Ketua DPD RI Sebut Biang Masalah Solar ada di BPH Migas Ketua DPD RI La Nyalla Mattalitti. Foto: Humas DPD

MerahPutih.com - Biang masalah kelangkaan bahan bakar jenis Solar subsidi di Indonesia adalah karena penetapan kuota yang dibuat BPH Migas yang salah.

Demikian dikatakan Ketua DPD RI La Nyalla Mattalitti, dalam agenda kunjungan kerja ke Jawa Timur, Kamis (31/3).

Baca Juga:

Tips Makan Aman di Lounge in the Sky Jakarta

“BPH Migas tidak memperhitungan kenaikan belanja konsumsi masyarakat, serta peningkatan aktivitas ekonomi masyarakat di tahun 2022. Bahkan tidak menghitung mudik dan balik Lebaran di akhir April dan awal Mei 2022,” kata LaNyalla.

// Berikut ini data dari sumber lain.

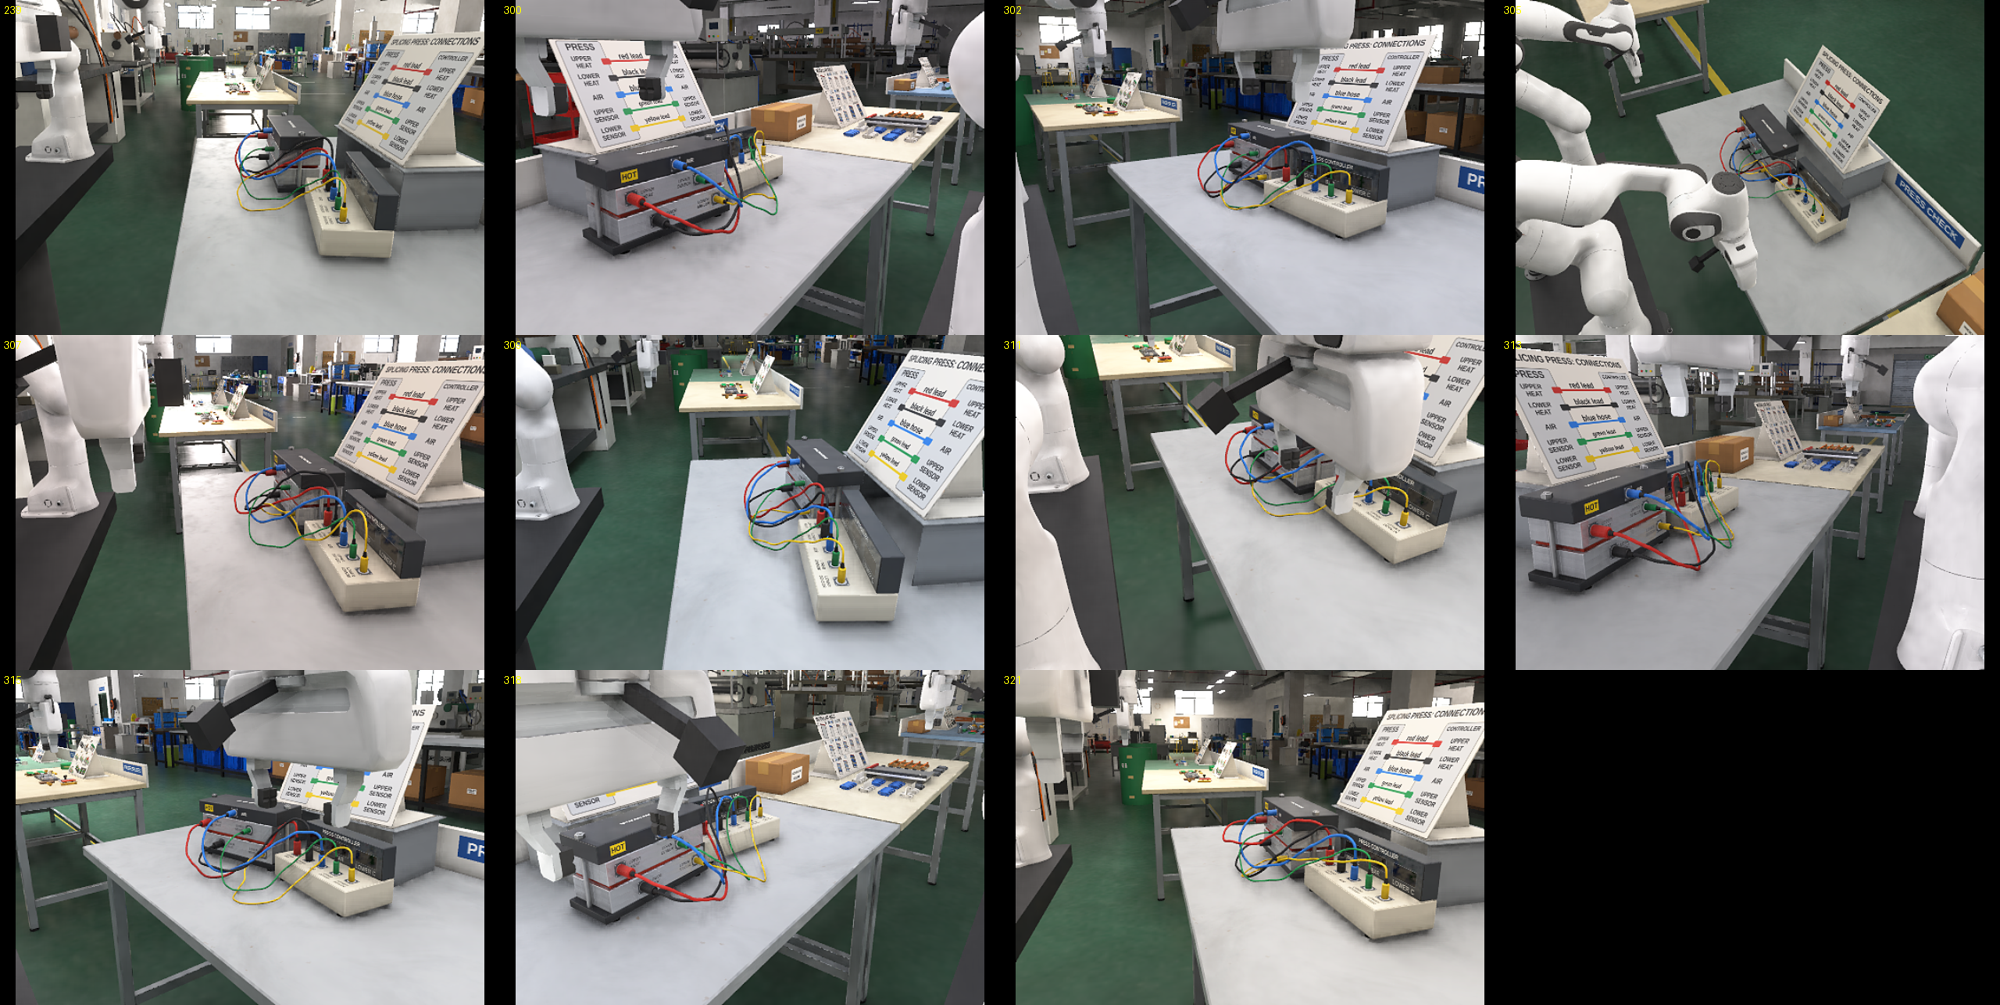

Faktanya, lanjut Senator asal Jawa Timur itu, Badan Pengatur Hilir Minyak dan Gas Bumi (BPH Migas) itu malah menurunkan kuota tahun 2022 dibanding kuota tahun 2021.

“Ini kan aneh. Dirut Pertamina sudah sampaikan, kuota turun 5 persen dari kuota tahun 2021. Sementara ada kenaikan permintaan aktivitas logistik di tahun 2022,” ujarnya.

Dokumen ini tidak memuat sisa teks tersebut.